Additional qualified reasons for paid sick and/or family leave include:
- waiting for the results of COVID-19 testing or a medical diagnosis of COVID-19, if either the employee has been exposed to COVID-19 or the employee’s employer has requested the test or diagnosis
- obtaining COVID-19 immunization or recovering from any injury, disability, illness, or condition related to a COVID-19 immunization
With one exception, calculating the amount of paid sick and family leave available to an employee and employer tax credits are the same as the Families First Coronavirus Act (FFCRA). The ARP removed the 10-day unpaid period for family leave that was part of the FFCRA. An employer may now provide paid family leave immediately and claim the credit. This also increases the maximum amount of paid family leave from $10,000 to $12,000. An employer may now claim the credit for up to 60 days of paid family leave. The FFCRA capped that amount at 50 days.
If your employee previously took their allotted 10 days of paid sick leave under the FFCRA, you can provide an additional 10 days of leave.
While federal paid sick leave can be offered voluntarily, states and cities may have their own sick leave laws that could be mandatory for household employees.
If an employee is paid illegally, they are not eligible for paid leave and their employers can’t receive tax credits.
GTM Payroll Services can handle employee paid leave and employer tax credits under the ARP for our clients. Contact our client support team (800) 929-9213 or email [email protected] if you have any questions.

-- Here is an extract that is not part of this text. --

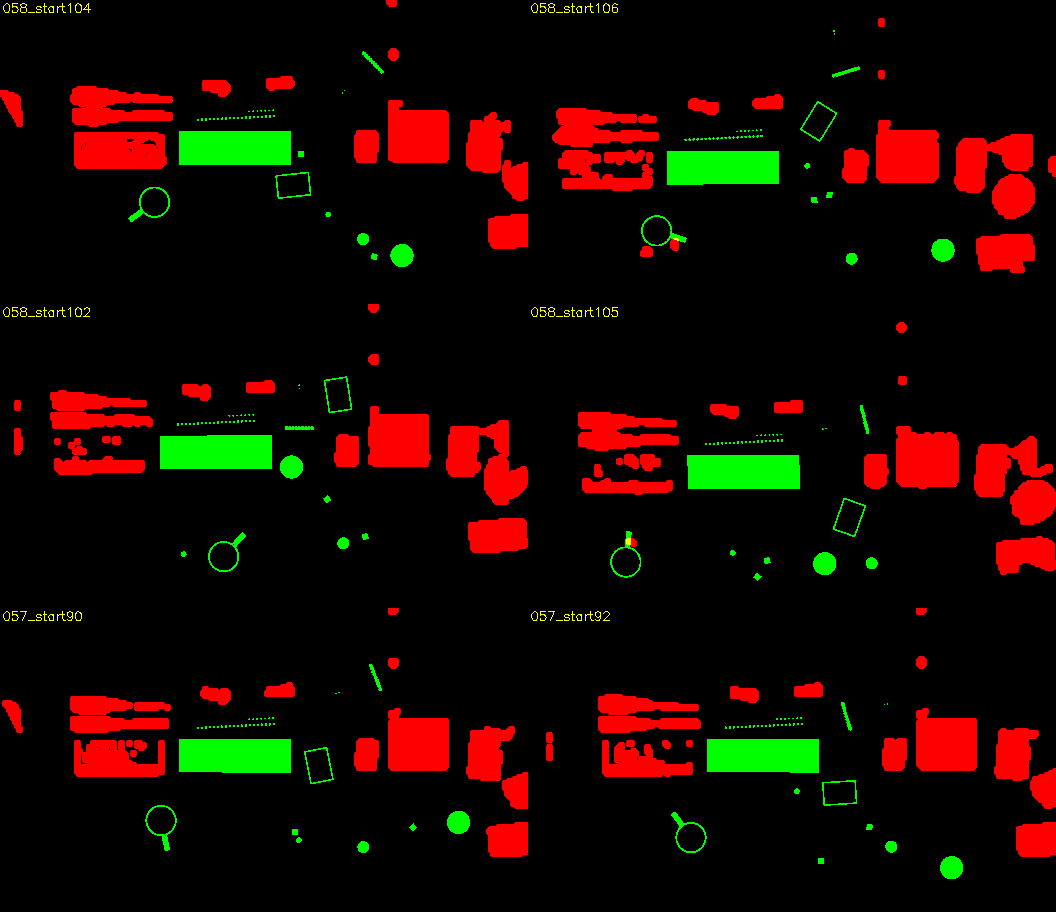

Expanded unemployment benefits – which first started with the CARES Act at the onset of the pandemic – have been extended through September 6, 2021. The supplement provides $300 in weekly unemployment compensation on top of the amount provided by the state.
The Rescue Plan also provides up to 53 weeks of additional unemployment insurance to those who have exhausted benefits available through their state.
In addition, the first $10,200 in unemployment benefits are exempted from taxes for households earning up to $150,000. Typically, if you claim unemployment insurance you receive Form 1099-G and owe income taxes on benefits. If you have already filed your tax return this year, you may need to file an amended return to take advantage of the unemployment insurance tax break.
A proposal to gradually raise the federal minimum wage from the current rate of $7.25/hour to $15/hour in 2025 was not part of the final Rescue Plan that was signed into law.